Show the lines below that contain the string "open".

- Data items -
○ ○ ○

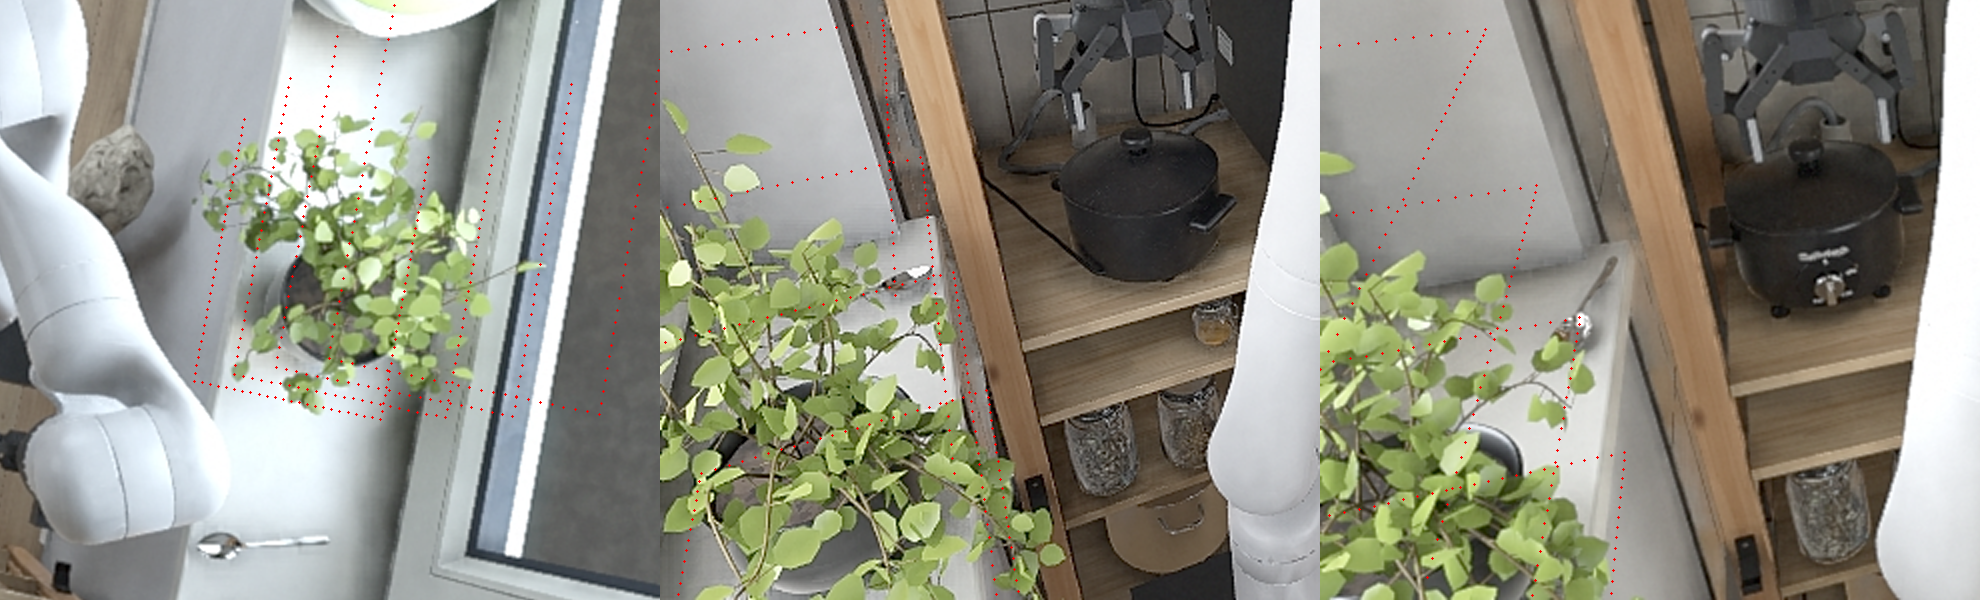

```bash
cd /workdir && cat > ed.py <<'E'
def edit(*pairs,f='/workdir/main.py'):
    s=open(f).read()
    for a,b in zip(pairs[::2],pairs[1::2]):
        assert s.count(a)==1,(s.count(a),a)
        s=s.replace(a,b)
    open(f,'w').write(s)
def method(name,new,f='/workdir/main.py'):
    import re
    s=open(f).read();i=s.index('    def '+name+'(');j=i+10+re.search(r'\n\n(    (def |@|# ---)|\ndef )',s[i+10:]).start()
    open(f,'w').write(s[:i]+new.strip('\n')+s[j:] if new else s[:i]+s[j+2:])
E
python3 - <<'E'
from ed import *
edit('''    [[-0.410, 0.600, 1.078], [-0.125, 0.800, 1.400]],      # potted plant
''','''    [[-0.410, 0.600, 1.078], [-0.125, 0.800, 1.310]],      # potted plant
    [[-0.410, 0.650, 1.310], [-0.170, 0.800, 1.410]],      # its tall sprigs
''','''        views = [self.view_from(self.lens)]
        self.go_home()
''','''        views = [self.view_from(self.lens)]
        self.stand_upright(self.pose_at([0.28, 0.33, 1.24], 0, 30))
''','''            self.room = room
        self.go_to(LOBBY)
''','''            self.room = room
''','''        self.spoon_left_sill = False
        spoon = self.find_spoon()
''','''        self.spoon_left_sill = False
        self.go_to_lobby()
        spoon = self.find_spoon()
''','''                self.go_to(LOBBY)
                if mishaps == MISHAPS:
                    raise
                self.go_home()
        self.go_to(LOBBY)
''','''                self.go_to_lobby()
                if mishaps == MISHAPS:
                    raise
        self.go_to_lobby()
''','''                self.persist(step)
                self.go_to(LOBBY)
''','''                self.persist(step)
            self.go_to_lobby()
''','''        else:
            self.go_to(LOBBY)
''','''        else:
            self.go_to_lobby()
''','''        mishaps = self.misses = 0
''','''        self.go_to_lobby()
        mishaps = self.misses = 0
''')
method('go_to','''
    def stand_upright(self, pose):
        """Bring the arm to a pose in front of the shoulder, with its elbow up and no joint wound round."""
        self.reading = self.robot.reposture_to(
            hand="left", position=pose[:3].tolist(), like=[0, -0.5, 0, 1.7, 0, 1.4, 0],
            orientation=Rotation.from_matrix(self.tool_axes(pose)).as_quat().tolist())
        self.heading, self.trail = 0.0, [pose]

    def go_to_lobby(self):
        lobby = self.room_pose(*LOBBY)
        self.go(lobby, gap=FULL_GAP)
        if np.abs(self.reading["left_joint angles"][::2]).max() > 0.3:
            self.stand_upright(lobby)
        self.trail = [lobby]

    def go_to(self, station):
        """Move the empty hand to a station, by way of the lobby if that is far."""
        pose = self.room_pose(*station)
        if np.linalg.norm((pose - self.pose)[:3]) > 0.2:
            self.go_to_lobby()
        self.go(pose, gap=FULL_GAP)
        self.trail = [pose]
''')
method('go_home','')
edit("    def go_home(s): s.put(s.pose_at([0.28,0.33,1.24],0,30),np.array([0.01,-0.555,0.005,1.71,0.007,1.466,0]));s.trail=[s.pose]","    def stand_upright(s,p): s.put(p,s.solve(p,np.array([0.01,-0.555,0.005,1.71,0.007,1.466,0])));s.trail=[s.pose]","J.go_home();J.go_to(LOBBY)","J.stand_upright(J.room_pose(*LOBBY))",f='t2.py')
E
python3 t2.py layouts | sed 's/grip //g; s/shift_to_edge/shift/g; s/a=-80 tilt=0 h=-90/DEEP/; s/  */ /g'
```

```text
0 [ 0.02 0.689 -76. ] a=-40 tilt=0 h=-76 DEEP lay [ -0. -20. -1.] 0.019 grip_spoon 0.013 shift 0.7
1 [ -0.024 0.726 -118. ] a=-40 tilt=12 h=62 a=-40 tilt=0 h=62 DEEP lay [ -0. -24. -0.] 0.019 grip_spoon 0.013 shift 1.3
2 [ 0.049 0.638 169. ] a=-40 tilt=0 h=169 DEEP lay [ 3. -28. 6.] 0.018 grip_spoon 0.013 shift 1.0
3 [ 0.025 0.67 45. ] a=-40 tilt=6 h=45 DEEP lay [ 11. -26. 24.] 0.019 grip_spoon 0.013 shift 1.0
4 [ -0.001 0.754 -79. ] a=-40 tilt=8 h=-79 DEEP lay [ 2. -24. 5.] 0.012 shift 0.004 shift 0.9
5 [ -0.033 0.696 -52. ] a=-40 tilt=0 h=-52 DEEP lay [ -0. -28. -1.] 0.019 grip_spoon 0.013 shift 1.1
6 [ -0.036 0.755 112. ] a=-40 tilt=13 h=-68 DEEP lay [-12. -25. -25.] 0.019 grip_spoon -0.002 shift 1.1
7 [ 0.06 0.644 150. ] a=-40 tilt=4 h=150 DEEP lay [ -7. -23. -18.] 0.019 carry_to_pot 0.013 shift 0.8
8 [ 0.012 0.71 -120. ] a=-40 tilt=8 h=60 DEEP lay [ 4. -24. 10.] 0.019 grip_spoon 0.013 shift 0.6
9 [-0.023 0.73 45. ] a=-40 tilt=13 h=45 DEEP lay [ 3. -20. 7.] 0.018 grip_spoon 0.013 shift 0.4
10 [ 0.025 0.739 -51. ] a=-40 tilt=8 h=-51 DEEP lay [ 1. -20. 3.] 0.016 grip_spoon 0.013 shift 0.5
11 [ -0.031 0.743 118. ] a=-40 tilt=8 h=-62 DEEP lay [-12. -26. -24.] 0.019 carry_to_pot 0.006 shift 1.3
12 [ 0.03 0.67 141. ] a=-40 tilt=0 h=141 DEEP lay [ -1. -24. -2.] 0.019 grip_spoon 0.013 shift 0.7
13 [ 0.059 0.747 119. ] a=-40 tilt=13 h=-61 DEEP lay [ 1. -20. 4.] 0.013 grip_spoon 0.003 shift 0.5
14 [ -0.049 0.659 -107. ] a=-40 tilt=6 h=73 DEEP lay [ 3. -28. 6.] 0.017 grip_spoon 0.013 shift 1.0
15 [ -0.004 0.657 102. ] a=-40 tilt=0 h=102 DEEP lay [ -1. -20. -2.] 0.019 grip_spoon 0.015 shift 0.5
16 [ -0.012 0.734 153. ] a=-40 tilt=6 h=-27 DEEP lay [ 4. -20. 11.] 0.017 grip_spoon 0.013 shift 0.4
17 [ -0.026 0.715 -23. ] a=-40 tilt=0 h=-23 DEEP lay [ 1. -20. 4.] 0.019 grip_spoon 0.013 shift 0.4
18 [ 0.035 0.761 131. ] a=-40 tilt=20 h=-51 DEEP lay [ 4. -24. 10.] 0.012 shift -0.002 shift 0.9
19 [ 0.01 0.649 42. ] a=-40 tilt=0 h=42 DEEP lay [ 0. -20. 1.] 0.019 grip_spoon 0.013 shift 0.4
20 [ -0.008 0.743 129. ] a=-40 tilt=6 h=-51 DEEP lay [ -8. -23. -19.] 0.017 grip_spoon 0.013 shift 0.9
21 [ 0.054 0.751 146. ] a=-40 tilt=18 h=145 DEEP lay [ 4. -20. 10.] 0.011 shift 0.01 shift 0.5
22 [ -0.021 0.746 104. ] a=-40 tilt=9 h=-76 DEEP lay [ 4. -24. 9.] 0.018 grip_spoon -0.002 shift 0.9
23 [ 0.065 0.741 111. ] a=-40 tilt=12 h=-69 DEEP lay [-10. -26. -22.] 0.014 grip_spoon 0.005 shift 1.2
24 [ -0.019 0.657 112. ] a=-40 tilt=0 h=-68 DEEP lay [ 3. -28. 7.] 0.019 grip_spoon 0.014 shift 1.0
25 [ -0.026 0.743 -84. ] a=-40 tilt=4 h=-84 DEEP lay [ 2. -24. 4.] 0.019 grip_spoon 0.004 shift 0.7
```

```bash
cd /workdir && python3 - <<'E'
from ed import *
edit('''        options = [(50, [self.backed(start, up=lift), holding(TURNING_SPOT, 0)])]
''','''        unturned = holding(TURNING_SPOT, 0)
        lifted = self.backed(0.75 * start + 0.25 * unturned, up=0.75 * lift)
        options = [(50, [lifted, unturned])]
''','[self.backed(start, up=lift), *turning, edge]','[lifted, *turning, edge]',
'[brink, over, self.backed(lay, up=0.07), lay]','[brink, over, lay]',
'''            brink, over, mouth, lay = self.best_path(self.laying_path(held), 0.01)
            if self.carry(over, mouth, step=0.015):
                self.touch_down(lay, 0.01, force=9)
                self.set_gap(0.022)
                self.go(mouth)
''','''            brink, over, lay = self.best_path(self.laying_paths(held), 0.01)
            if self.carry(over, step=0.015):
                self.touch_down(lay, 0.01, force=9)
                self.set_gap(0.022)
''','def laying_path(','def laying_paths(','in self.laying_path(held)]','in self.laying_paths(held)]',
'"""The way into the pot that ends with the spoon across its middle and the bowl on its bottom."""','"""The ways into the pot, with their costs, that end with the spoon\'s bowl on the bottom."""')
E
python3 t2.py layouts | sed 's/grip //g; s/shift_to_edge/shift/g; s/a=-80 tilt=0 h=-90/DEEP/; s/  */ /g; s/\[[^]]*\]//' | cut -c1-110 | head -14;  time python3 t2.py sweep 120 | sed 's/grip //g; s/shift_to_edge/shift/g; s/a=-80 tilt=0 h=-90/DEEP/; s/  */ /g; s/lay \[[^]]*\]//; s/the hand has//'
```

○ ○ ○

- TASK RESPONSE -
    s=open(f).read()
    open(f,'w').write(s)
    s=open(f).read();i=s.index('    def '+name+'(');j=i+10+re.search(r'\n\n(    (def |@|# ---)|\ndef )',s[i+10:]).start()
    open(f,'w').write(s[:i]+new.strip('\n')+s[j:] if new else s[:i]+s[j+2:])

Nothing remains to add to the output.